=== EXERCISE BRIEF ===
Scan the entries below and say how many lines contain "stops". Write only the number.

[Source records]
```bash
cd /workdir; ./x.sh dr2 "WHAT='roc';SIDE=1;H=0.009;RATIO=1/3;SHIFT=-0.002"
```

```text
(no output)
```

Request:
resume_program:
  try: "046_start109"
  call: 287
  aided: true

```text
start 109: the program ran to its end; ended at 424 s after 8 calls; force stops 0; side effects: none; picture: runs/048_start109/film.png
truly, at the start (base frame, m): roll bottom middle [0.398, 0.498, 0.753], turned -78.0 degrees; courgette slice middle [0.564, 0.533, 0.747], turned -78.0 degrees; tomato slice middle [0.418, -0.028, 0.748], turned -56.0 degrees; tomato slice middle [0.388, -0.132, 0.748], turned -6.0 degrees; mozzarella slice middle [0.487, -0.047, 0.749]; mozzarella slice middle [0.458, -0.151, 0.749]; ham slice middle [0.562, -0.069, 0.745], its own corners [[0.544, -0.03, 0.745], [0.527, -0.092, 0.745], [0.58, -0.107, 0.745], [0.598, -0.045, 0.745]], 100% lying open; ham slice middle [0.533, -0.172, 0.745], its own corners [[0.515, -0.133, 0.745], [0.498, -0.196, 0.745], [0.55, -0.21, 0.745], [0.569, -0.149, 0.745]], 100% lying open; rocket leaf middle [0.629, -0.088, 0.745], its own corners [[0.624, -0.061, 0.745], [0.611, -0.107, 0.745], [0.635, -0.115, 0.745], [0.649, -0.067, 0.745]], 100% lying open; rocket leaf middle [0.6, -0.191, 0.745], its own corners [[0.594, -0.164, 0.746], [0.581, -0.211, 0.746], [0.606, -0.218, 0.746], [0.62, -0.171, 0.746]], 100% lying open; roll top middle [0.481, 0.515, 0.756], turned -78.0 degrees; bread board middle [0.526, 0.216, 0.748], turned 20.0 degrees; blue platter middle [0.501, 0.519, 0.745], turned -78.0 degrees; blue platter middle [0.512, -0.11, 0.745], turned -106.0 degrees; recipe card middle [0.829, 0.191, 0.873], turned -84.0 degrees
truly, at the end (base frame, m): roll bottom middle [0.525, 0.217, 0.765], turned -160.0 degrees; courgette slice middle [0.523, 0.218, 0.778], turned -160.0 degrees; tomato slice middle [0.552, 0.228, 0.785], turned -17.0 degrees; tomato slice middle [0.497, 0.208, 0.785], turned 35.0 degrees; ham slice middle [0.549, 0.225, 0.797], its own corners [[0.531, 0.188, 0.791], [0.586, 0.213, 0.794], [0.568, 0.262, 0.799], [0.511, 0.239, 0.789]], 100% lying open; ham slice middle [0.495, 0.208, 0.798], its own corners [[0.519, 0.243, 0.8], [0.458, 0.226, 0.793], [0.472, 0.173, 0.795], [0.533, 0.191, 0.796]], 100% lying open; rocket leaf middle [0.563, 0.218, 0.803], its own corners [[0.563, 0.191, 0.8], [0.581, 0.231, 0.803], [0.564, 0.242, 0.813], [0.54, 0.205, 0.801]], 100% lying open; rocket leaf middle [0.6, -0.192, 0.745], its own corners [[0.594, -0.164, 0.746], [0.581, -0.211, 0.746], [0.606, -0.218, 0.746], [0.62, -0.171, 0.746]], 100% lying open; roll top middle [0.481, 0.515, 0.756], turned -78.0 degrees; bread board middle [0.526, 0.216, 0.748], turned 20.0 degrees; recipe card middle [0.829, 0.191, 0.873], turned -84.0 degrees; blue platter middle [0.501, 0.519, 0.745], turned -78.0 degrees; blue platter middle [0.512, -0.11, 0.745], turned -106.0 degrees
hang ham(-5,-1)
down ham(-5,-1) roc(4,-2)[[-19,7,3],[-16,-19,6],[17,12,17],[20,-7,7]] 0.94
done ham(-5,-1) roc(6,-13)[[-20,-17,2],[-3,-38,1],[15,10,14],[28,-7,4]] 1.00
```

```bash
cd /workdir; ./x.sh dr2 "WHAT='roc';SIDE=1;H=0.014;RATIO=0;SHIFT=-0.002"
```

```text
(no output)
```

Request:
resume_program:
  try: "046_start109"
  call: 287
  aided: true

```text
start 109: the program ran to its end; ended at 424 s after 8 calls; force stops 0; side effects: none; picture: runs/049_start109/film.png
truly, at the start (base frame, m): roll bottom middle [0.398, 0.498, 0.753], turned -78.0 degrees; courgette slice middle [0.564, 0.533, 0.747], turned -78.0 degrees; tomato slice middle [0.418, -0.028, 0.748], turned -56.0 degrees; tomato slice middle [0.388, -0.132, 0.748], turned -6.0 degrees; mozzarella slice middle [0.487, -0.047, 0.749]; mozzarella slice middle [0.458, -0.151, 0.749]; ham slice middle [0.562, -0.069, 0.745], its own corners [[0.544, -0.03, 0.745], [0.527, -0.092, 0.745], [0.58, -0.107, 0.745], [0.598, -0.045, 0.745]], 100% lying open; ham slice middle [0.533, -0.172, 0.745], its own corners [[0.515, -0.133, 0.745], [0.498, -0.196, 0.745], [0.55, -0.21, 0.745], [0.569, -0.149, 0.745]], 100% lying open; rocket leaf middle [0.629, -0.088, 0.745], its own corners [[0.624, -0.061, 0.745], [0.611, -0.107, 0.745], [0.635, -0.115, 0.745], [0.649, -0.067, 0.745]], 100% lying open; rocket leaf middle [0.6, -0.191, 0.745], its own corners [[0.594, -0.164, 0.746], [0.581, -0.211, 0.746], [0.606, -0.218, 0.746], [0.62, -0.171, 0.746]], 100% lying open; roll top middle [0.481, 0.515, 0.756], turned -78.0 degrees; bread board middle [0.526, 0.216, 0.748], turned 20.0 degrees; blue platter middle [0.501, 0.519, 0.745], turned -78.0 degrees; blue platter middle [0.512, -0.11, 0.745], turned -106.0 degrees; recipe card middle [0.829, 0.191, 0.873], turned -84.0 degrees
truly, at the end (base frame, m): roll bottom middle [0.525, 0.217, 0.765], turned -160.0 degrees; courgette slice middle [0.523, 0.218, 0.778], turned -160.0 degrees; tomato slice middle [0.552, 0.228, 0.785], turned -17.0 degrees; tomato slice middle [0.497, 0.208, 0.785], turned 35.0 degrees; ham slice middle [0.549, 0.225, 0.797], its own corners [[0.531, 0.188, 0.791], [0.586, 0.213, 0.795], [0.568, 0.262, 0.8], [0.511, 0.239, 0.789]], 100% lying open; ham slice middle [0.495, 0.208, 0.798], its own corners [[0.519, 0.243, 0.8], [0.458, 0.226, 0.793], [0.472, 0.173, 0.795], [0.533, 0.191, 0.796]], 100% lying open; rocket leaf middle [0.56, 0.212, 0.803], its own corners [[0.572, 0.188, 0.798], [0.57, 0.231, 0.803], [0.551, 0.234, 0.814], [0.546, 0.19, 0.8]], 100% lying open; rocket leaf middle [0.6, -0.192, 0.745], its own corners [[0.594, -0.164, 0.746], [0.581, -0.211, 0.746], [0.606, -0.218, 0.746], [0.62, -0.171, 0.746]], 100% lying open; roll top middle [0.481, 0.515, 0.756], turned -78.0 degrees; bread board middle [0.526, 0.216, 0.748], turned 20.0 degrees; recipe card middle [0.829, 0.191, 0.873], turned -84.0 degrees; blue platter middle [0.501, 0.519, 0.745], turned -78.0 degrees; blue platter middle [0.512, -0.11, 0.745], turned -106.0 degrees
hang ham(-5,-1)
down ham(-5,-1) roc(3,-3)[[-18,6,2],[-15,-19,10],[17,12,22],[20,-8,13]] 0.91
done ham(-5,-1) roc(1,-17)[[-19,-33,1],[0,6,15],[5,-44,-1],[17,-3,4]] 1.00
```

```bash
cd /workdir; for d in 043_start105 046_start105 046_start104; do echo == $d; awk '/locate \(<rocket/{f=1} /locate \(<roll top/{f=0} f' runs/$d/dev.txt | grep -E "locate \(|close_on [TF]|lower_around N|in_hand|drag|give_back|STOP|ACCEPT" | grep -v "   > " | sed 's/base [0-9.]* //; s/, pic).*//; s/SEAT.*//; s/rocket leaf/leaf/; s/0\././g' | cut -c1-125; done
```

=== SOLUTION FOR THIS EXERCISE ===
2